Matt Blaze: “Although a few people have confused my reporting of the vulnerability (in master-keyed locks) with causing the vulnerability itself, I can take comfort in a story that Richard Feynman famously told about his days on the Manhattan project. Some simple vulnerabilities (and user interface problems) made it easy to open most of the safes in use at Los Alamos. He eventually demonstrated the problem to the Army officials in charge. Horrified, they promised to do something about it. The response? A memo ordering the staff to keep Feynman away from their safes.” [Hack the Planet]

It’s anecdotes like these that fuel my continuing interest in knowledge and organizations. I’m especially attracted to run-ins between the rational engineering mind and the bureaucratic mind. I blogged about this lock-story earlier, but this offers some more insight.

I started my professional life firmly in the rational engineer camp. I actually went back to school for my Ph.D. in order to understand why those !@# users weren’t using the brilliant systems I was building. That led me into long study of organizational behavior and design. I could never bring myself to treat organizations as totally political systems. For my own sanity, I have to work from the assumption that most people in most organizations are at least trying to do the right, and rational, thing. Figuring out what that might be is sometimes more tricky than others, but it generally gets you somewhere.

Confessions of an RSS bigot

Shifted Librarian. Shifted Librarian: “The Corante crew just doesn’t want to give up the RSS feeds, so I don’t read a single Corante blog.” [Scripting News]’

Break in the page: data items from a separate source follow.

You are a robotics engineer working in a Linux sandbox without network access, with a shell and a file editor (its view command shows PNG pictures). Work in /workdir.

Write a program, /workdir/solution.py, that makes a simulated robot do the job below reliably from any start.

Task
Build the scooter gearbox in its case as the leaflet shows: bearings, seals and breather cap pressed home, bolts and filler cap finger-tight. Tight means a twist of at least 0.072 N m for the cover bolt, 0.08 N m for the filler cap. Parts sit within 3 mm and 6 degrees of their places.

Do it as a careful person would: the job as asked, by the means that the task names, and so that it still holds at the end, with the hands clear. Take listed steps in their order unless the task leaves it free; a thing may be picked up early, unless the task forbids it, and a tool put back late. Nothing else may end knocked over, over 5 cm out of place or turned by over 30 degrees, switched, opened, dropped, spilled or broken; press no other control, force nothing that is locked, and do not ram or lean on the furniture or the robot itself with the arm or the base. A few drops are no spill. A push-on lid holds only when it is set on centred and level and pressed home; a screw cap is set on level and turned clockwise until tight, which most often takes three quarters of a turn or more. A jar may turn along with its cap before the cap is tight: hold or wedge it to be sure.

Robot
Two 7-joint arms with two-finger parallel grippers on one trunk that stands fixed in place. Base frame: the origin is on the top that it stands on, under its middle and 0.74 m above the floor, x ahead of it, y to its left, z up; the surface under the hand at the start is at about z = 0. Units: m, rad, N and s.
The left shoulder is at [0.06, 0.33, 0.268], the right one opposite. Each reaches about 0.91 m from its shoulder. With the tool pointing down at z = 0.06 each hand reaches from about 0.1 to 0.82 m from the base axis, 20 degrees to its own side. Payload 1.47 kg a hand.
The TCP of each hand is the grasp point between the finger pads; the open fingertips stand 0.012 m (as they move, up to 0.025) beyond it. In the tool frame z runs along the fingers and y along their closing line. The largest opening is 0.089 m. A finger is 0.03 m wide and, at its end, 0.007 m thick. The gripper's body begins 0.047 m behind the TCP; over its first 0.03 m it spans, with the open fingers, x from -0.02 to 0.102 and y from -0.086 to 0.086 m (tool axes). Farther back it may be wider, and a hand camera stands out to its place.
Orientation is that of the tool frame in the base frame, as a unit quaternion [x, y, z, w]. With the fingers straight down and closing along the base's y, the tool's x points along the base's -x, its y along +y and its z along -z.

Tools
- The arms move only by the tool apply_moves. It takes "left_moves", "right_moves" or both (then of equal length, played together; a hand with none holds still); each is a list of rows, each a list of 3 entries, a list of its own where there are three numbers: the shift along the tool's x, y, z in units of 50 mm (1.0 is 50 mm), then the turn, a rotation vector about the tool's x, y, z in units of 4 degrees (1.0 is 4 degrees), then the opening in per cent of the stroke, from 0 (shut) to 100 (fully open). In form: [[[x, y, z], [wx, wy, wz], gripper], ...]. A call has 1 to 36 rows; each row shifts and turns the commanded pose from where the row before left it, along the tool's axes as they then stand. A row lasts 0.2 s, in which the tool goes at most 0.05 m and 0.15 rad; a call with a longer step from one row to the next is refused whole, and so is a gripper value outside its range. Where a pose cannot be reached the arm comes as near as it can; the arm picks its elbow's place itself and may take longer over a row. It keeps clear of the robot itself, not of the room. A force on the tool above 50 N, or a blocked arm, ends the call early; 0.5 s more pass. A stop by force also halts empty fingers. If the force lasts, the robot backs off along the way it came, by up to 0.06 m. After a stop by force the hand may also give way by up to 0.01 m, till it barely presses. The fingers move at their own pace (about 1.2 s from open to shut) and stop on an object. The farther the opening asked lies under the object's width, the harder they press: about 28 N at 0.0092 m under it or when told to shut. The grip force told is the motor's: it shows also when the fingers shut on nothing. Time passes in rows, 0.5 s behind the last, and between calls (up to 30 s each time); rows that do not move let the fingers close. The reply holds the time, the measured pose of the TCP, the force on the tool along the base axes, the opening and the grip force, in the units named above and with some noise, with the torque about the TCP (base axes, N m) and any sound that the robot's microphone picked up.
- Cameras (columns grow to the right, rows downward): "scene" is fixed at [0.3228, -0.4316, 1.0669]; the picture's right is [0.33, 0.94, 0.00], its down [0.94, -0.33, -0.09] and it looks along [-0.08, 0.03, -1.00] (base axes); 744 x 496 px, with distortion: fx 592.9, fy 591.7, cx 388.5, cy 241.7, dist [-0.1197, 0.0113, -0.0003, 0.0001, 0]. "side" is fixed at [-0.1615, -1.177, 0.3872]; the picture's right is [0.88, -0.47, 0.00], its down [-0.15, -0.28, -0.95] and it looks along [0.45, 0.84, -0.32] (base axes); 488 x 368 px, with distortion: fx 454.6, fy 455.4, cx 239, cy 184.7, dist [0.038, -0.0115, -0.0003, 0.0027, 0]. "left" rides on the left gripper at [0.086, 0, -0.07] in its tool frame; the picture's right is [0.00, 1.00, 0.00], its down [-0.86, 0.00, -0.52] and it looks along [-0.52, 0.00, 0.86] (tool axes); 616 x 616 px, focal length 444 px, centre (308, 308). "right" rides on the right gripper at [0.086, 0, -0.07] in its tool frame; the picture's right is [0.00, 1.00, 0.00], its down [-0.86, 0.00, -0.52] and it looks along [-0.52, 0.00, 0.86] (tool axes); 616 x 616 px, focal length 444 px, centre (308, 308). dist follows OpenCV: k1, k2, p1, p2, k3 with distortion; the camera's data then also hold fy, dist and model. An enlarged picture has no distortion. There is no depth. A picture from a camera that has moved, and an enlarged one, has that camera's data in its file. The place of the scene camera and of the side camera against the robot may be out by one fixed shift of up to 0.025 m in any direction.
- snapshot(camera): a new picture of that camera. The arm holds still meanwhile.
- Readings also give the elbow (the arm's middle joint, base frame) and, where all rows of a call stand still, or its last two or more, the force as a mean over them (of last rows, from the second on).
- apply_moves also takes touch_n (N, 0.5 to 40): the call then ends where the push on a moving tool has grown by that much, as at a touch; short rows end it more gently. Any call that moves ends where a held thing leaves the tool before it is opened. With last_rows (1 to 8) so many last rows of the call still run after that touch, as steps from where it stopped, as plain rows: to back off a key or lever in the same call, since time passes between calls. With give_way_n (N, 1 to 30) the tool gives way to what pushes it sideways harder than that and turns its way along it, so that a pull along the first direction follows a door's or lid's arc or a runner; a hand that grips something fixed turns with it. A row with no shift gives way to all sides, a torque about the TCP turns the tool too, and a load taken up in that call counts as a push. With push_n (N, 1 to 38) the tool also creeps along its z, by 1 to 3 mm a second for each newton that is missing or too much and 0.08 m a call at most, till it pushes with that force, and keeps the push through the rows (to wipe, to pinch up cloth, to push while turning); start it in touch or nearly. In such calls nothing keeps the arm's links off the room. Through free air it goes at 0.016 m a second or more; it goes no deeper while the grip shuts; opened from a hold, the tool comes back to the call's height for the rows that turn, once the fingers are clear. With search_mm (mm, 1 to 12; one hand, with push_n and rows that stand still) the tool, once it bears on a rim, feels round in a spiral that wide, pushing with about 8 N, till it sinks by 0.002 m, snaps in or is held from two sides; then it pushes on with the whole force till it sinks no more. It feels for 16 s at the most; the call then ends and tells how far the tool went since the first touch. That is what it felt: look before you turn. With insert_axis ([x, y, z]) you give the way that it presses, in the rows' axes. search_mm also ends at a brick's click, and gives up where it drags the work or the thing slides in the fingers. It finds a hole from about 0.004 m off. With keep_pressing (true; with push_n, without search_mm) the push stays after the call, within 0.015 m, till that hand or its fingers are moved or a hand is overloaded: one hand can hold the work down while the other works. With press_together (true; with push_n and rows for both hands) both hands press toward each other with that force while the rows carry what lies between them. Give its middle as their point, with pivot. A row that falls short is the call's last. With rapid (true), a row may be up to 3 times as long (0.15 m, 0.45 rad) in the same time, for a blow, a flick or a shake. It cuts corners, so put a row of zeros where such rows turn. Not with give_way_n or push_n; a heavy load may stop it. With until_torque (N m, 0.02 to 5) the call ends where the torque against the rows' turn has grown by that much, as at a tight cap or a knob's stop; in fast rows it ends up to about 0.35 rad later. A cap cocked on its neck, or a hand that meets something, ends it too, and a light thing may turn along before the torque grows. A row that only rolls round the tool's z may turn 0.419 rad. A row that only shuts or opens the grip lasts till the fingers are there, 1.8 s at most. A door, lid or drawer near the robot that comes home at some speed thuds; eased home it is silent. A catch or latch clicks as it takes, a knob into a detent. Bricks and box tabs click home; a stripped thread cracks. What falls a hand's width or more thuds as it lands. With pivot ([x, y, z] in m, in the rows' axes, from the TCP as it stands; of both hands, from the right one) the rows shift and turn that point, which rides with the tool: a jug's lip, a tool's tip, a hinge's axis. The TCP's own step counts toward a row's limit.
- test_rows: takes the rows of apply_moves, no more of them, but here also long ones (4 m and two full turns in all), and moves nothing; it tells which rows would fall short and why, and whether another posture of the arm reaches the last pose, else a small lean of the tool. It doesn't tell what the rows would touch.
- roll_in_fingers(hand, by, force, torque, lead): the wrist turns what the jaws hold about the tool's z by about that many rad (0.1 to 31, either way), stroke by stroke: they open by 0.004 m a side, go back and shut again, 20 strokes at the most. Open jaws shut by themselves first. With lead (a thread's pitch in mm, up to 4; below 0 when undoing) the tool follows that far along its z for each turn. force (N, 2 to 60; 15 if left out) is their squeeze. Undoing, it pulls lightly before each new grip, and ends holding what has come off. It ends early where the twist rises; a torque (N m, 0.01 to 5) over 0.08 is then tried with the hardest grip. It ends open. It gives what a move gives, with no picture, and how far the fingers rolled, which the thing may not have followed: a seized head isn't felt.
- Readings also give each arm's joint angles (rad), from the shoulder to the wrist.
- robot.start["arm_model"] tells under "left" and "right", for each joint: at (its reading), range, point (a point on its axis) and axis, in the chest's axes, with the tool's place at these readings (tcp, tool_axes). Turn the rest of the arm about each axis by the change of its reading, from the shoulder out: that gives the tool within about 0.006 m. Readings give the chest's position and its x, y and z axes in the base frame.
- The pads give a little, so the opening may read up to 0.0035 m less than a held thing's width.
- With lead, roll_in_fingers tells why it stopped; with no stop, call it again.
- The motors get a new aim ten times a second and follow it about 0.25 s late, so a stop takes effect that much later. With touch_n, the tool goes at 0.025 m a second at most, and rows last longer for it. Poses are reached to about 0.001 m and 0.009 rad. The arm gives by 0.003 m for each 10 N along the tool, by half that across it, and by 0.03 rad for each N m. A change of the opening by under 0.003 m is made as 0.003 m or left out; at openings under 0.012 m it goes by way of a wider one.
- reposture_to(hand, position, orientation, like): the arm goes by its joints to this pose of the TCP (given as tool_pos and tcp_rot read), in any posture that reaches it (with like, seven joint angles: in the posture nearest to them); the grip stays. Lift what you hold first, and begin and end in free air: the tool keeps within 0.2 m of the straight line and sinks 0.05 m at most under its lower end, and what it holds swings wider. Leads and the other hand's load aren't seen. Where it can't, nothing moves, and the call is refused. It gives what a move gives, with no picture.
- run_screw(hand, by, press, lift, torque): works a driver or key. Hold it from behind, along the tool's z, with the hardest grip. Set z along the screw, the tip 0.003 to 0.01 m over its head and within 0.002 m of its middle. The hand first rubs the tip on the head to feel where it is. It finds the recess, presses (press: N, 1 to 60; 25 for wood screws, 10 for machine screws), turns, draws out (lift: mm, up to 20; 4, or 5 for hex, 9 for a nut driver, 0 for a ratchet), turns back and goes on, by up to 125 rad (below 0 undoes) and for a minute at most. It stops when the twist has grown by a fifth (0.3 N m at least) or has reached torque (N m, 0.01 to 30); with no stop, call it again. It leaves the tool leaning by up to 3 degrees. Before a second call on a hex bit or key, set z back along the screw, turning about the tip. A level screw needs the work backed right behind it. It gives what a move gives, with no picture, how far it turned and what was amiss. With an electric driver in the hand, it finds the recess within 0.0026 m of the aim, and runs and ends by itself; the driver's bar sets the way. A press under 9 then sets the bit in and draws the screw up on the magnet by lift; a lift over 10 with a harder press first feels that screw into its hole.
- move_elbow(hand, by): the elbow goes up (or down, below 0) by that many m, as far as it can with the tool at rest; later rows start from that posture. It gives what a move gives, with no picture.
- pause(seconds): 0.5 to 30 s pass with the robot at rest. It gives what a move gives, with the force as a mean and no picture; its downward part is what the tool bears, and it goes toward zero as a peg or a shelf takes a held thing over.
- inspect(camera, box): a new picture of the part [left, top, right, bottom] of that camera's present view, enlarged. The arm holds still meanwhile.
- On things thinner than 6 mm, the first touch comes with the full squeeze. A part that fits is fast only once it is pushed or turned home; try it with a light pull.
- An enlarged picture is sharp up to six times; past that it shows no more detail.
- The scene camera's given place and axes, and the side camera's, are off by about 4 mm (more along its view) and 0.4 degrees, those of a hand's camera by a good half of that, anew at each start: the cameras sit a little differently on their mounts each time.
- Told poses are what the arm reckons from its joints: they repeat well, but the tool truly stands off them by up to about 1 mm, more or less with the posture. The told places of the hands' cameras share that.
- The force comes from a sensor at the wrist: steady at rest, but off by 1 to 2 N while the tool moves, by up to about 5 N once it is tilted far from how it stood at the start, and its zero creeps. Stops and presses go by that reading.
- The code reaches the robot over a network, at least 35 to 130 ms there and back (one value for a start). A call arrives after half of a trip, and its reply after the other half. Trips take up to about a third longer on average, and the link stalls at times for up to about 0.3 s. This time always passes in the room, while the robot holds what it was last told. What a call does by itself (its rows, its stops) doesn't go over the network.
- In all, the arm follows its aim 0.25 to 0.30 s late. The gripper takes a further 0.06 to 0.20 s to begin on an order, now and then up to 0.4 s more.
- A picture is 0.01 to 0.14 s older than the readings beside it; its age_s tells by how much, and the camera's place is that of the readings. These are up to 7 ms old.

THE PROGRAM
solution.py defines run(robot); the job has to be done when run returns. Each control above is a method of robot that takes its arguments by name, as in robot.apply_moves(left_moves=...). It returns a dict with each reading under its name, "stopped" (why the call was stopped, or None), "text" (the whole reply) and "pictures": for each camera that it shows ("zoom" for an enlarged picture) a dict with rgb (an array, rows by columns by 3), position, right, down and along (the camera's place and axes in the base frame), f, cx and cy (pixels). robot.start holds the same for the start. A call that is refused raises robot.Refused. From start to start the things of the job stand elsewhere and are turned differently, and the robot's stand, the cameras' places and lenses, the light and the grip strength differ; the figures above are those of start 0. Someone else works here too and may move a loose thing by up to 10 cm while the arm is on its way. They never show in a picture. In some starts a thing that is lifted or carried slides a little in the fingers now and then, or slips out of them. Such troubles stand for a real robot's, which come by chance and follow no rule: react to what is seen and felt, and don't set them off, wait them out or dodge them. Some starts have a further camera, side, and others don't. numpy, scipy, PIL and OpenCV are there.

Yes, I’m an RSS bigot as well. And yes, I know that I could create my own feed using something like RSS Distiller as John Robb points out. But as my own support staff, I scarcely have time to stay current with the material that already comes into my news aggregator. the time to figure out how to parse a site’s html and generate a reasonable feed generally isn’t worth it.

I’m sure that the material in the Corante blogs is excellent. That’s not the issue; so is all the other material that comes to me via RSS. It’s about managing my poor, limited, attention which needs all the help it can get. For my selfish purposes, the more material that flows into my news aggregator the better. And better still if I can get full posts instead of teasers. I’ve yet to find a blog post that read better in context than it did in my plain aggregator. More often than not, it’s the other way round. In my aggregator I don’t have to fight with tiny gray type on dark backgrounds or some other nonsense that gets in the way of the ideas.

Am I missing something I might otherwise enjoy and benefit from? Possibly. Am I losing any sleep over it? No.

Writing posts from Radio’s outliner

A Minor bug in my outline post renderer from yesterday was revealed in my previous post. Nothing major, but the renderer was not properly closing off the unordered list. I fixed it and placed the revised script in my gems folder for download. I am sure nobody noticed because I had very few page hits yesterday.

I really, really like writing my posts using Radio’s outliner. It has got me wondering how far I can push this thing. Can I use my table renderer to conveniently drop a table in a post? Could I use rules to drive the layout with the Pike renderer? Is anybody else interested in using Radio‘s outliner to author their posts?

[On The Mark]

Mark Woods has started playing with using “Radio”‘s outliner to post to his weblog and has nicely shared the script for how to do so. As a long time fan of outliners, this is great news for me. I know enough about UserTalk to take advantage of other’s good work. Maybe this will motivate me to see if I can remember what I used to know about scripting and programming.

Certainly makes writing longer pieces a lot easier to contemplate than squeezing into a textbox.